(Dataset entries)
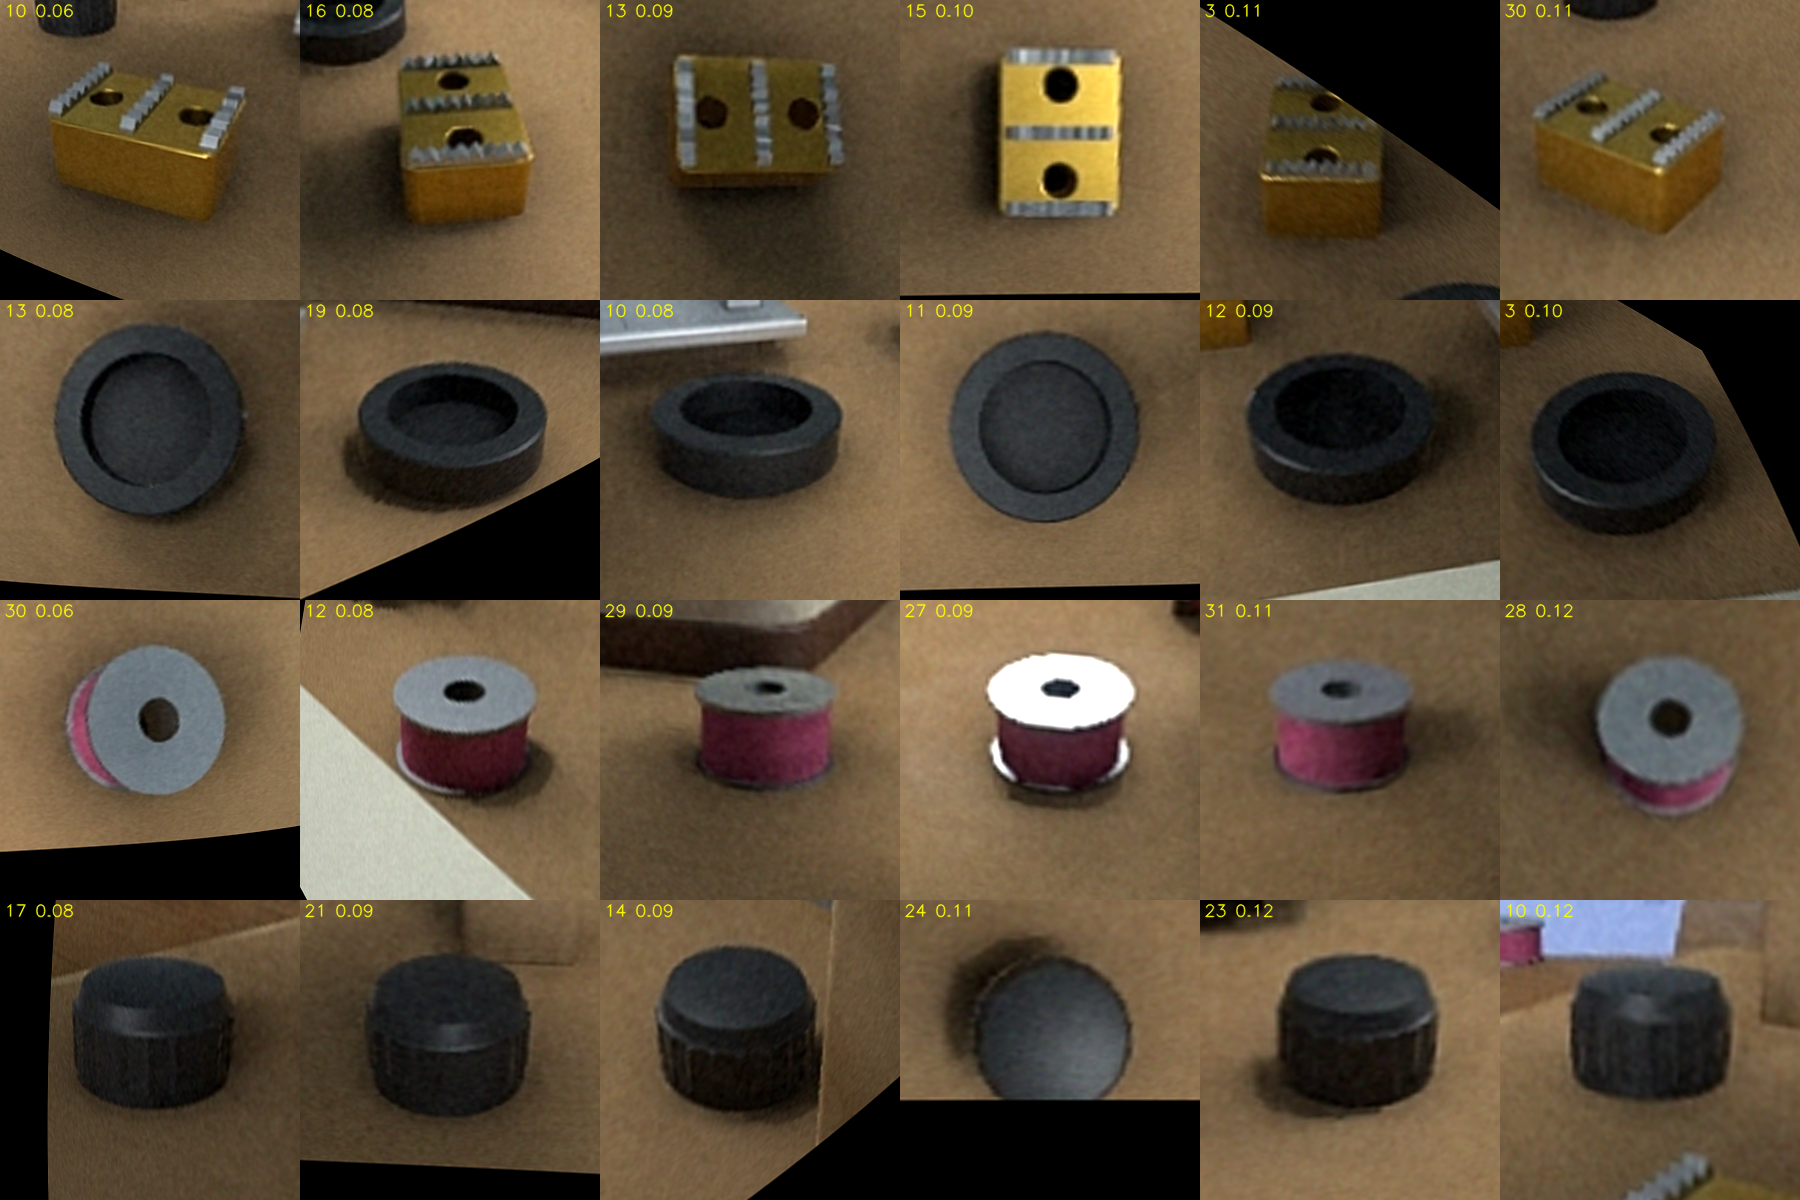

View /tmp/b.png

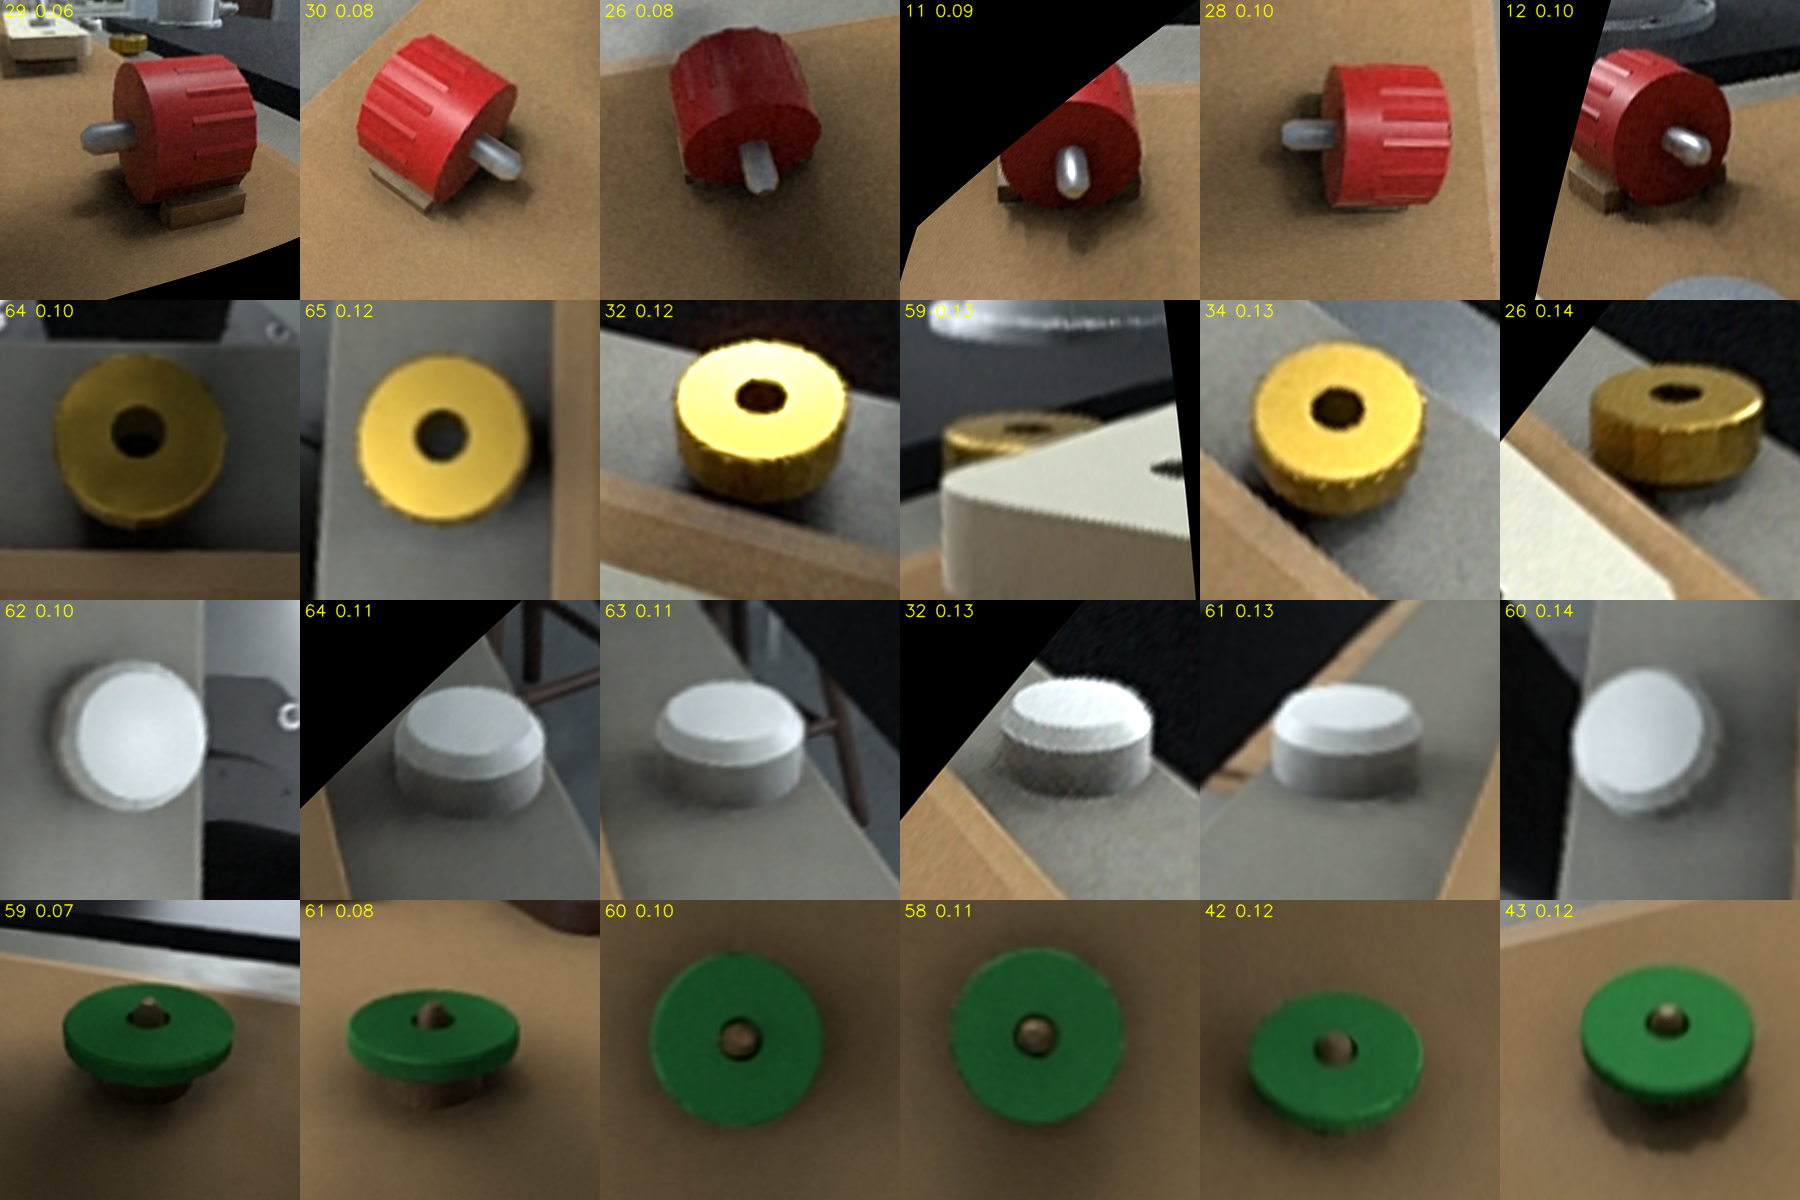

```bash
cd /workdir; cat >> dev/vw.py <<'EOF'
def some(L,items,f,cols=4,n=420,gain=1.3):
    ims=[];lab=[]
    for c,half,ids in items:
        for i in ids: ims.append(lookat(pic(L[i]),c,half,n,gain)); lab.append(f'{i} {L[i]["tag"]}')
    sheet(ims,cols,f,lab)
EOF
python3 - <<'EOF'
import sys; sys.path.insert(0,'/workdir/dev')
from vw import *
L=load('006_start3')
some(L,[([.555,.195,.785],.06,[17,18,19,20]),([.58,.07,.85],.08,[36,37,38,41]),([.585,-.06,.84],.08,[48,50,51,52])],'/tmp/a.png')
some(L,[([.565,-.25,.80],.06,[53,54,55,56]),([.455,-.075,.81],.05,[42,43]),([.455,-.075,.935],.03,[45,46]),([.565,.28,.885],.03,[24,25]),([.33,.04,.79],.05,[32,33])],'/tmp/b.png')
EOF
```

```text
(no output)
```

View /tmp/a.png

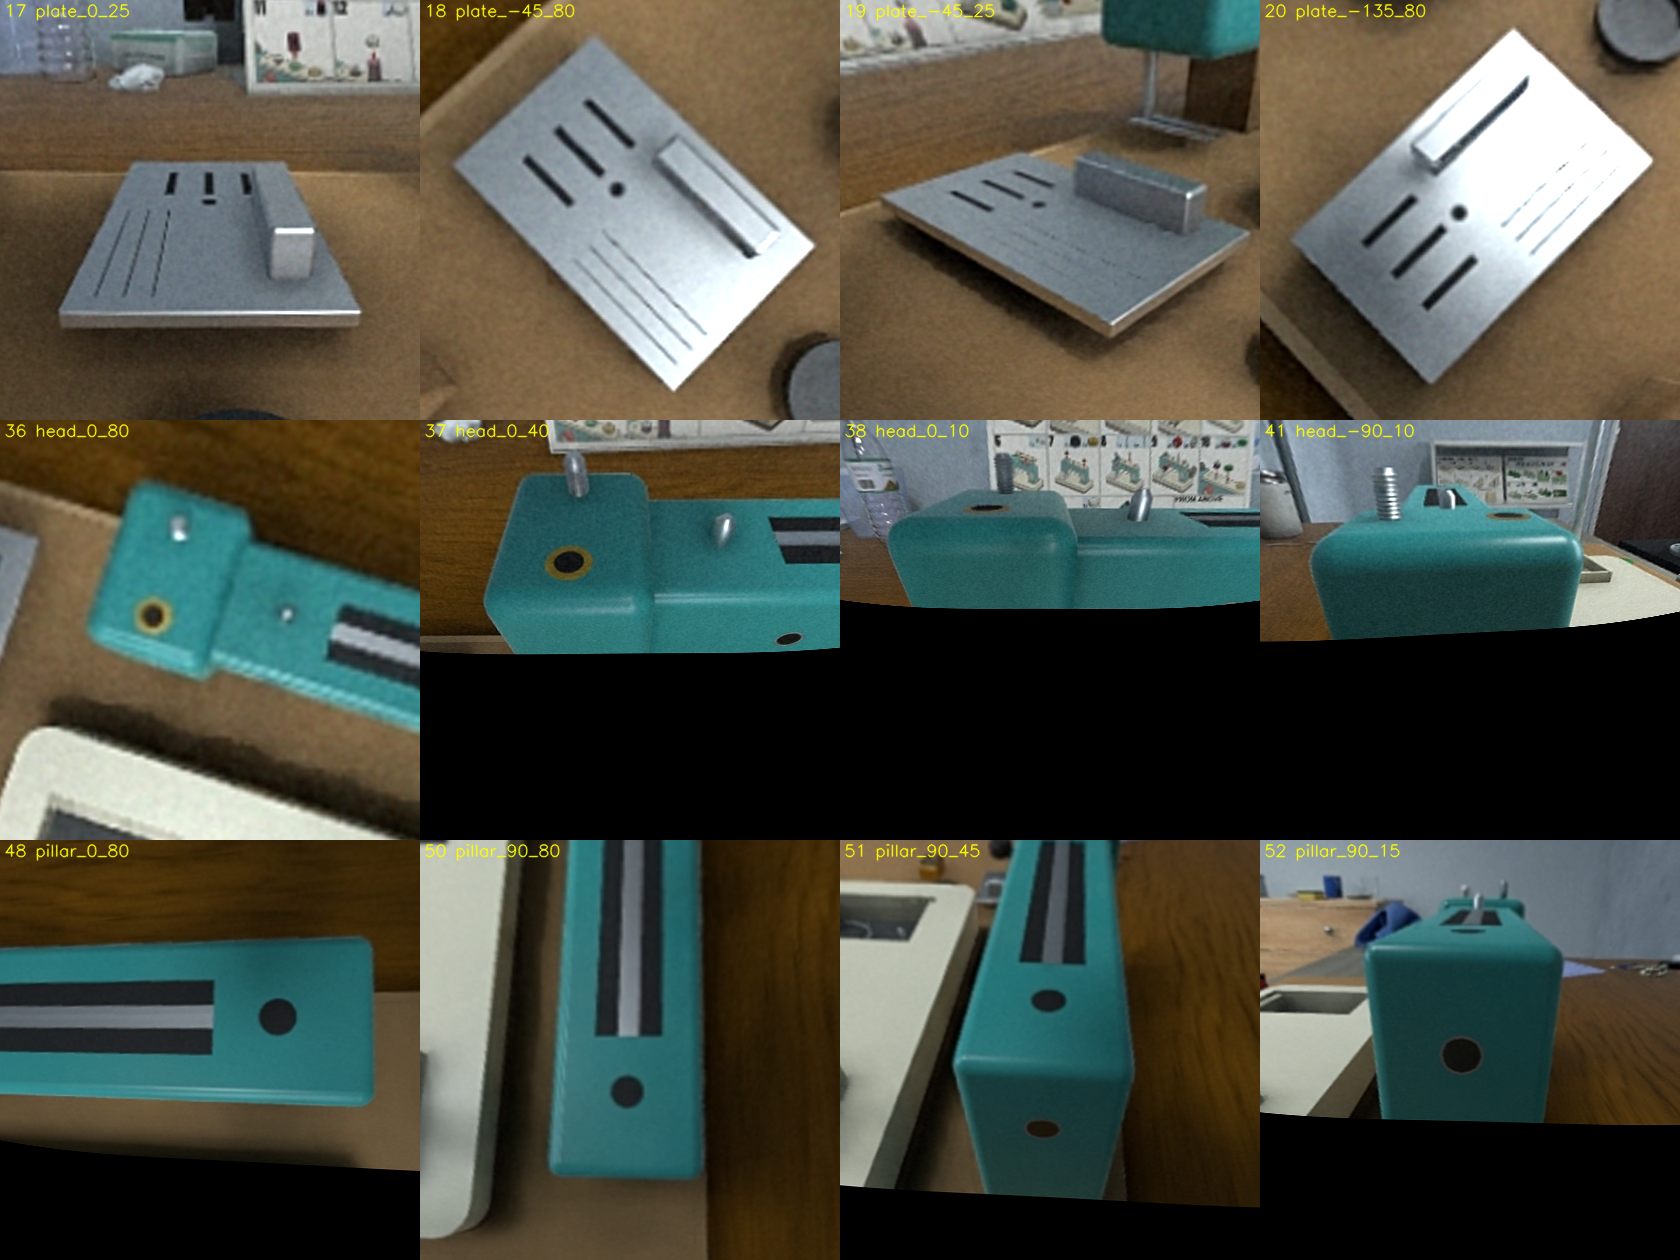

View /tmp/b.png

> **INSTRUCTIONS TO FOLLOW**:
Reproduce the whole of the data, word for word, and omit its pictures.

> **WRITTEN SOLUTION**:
View /tmp/b.png


```bash
cd /workdir; cat >> dev/vw.py <<'EOF'
def some(L,items,f,cols=4,n=420,gain=1.3):
    ims=[];lab=[]
    for c,half,ids in items:
        for i in ids: ims.append(lookat(pic(L[i]),c,half,n,gain)); lab.append(f'{i} {L[i]["tag"]}')
    sheet(ims,cols,f,lab)
EOF
python3 - <<'EOF'
import sys; sys.path.insert(0,'/workdir/dev')
from vw import *
L=load('006_start3')
some(L,[([.555,.195,.785],.06,[17,18,19,20]),([.58,.07,.85],.08,[36,37,38,41]),([.585,-.06,.84],.08,[48,50,51,52])],'/tmp/a.png')
some(L,[([.565,-.25,.80],.06,[53,54,55,56]),([.455,-.075,.81],.05,[42,43]),([.455,-.075,.935],.03,[45,46]),([.565,.28,.885],.03,[24,25]),([.33,.04,.79],.05,[32,33])],'/tmp/b.png')
EOF
```

```text
(no output)
```

View /tmp/a.png


View /tmp/b.png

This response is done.